Die Fiestas Patrias 2018 stehen dieses Jahr unter einem besonderem Licht. Im Februar 1818 musste sich die junge Republik Chile ein letztes Mal den spanischen und königstreuen (realistas) Truppen erwehren.
Von Peter Downes
Historiker
Am 12. Februar 1818 rief der erwählte Höchste Direktor (director supremo) der Nation, Bernardo O´Higgins – dem Jahrestag der Schlacht von Chacabuco (1817) – die Unabhängigkeit Chiles aus. Es war aber dann die Schlacht von Maipú am 5. April, die den entscheidenden Sieg für die republikanischen Truppen brachte und damit die Unabhängigkeit Chiles besiegelten.
O´Higgins erklärte in der Acta de la Independencia de Chile die Freiheit des Territoriums und der Inseln von Chile.
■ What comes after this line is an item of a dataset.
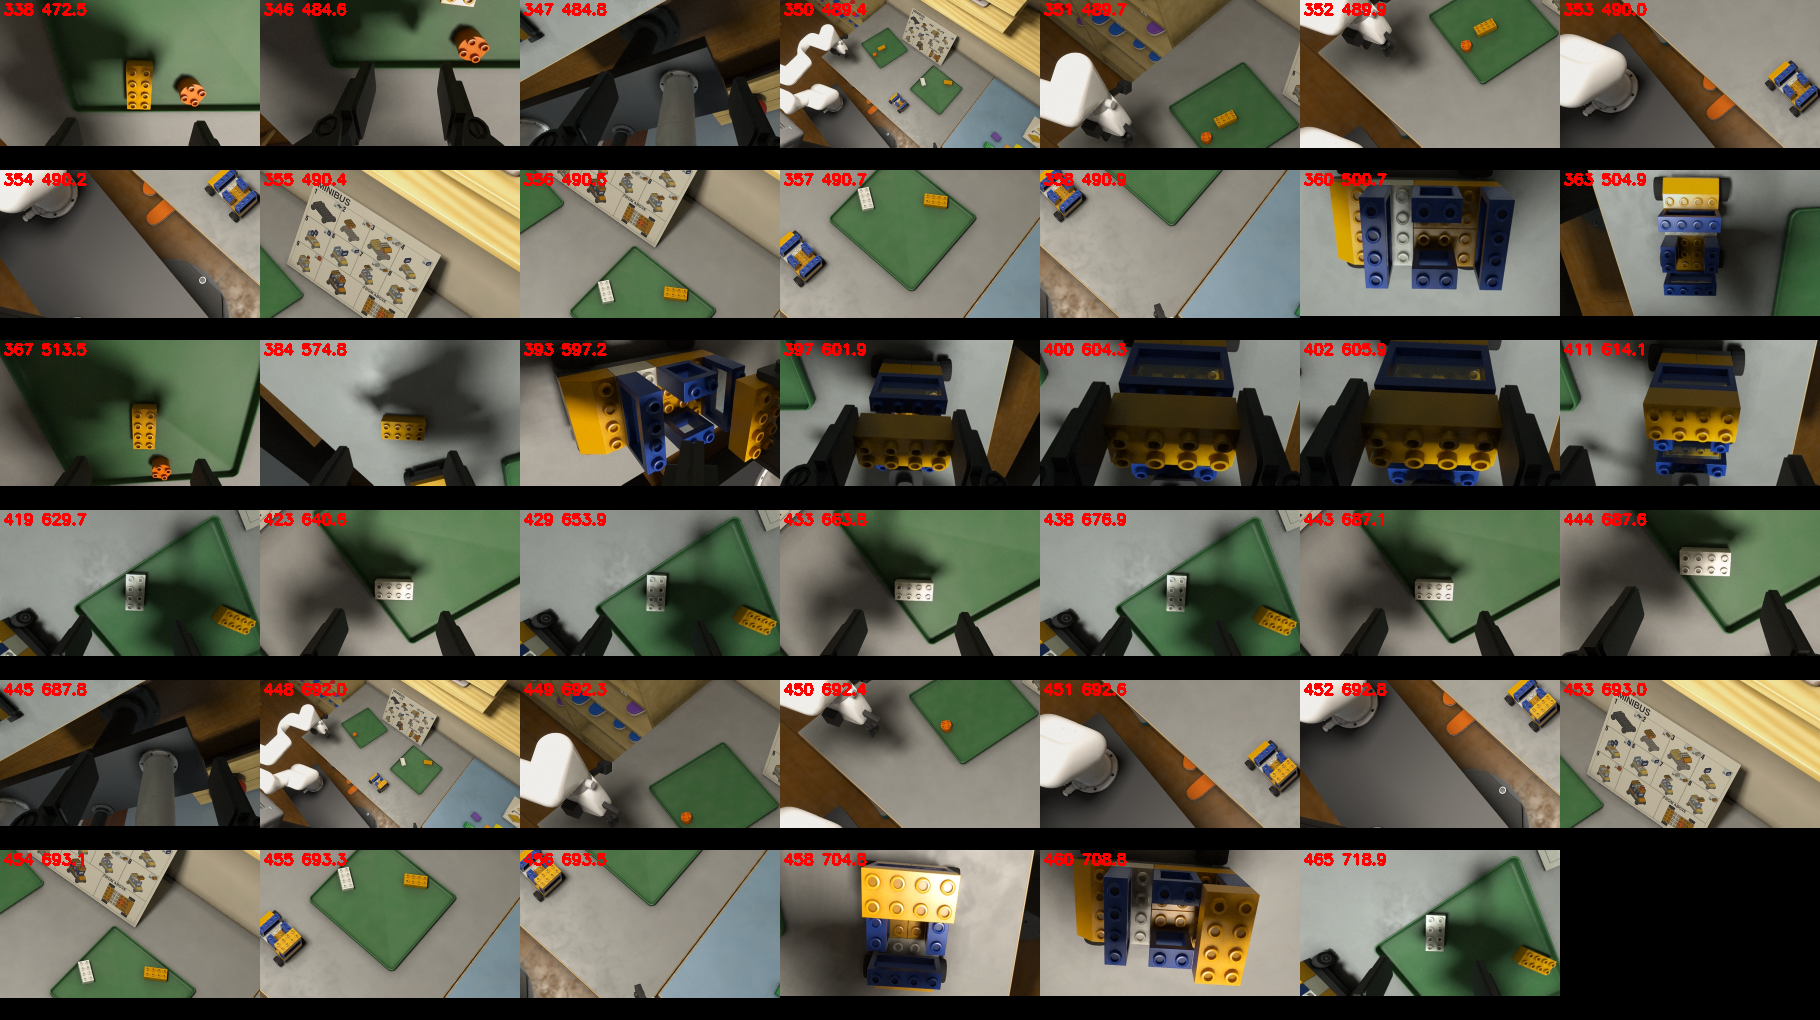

Das Neue Vaterland (Nueva Patria) sollte fortan ein souveräner Staat sein. Im ersten Artikel der Verfassung von 1818 wird den Chilenen Grundrechte zugesprochen, so die individuelle Sicherheit, deren Bewahrung der Ehre, Schutz des Besitzes, die Freiheit und die bürgerliche Gleichheit. Diese Grundrechte werden dann in den folgenden 16 Artikeln weiter ausgeführt.
Das Jahr 1818 stellt damit die eigentliche vollzogene Unabhängigkeit Chiles dar und damit den Beginn einer neuen Ära.
Feiern zum Bicentenario – Gedenken an Chiles erste Junta am 18. September 1810
Auch wenn bereits 2010 die zweihundertjährige Unabhängigkeit (das Bicentinario) gefeiert wurde, indem sie an die Versammlung von 400 prominenten Bürgern Chiles und der Bildung der ersten Junta am 18. September 1810 erinnerte, so war die Unabhängigkeit Chiles keineswegs vollzogen, denn die Jahre bis 1818 waren von den Unabhängigkeitskriegen bestimmt. Und zeitweilig sah es aus, als würde Spanien die Herrschaft zurückerlangen. Es war jedoch die Schlacht am 5. April 1818, die tatsächlich die Unabhängigkeit konsolidierte. Lediglich die Insel Chiloé blieb noch bis 1826 in spanischer Hand.
Die Verfassung von 1818 betont die Freiheit der Bürger, deren Gleichheit und das Recht auf Eigentum. Die Grundrechte sind der Kern der neuen Republik, obgleich die Gesellschaft nicht allen dieselben Voraussetzungen bot, denn aristokratische Familien dominierten weiterhin die Politik und das wirtschaftlichen Leben. Die Masse der Bevölkerung lebte eher in ärmlichen Verhältnissen. Diese Ungleichheit und Abhängigkeiten großer Schichten der chilenischen Bevölkerungen prägen bis heute noch weitgehend die Gesellschaft Chiles.
Und heute?
Daher eine aktuelle Frage: Wäre es nicht republikanischer – im Sinne des ersten Artikels der Verfassung von 1818 –, wenn sich die Politiker Chiles weniger um ihre ideologischen Prinzipien stritten, seien sie neoliberal, kommunistisch oder sozialistisch und so weiter und sich stattdessen fürs Gemeinwohl einsetzten und die Bedingungen für Gleichheit, Freiheit und soziale Sicherheit der gesamten Bevölkerung schaffen würden? Statt zu spalten, sollte die Einheit gefördert werden. Es geht letztlich darum, allen Chilenen ein würdiges Leben in ihrer Patria zu ermöglichen und zu garantieren. Besonders sollte man an die Kinder denken, die in Heimen untergebracht wurden, sowie an die älteren Mitbürger, die vereinsamt oder in ärmlichen Verhältnissen leben und an die vielen Chilenen, die mit einem Mindestlohn auskommen müssen.
Der republikanische Geist von 1818 ist natürlich ein Grund zu Feiern. Aber er könnte auch inspirierend sein, so dass diese Fiestas Patrias zur Erinnerung der Anfänge der Republik Chiles einladen mögen.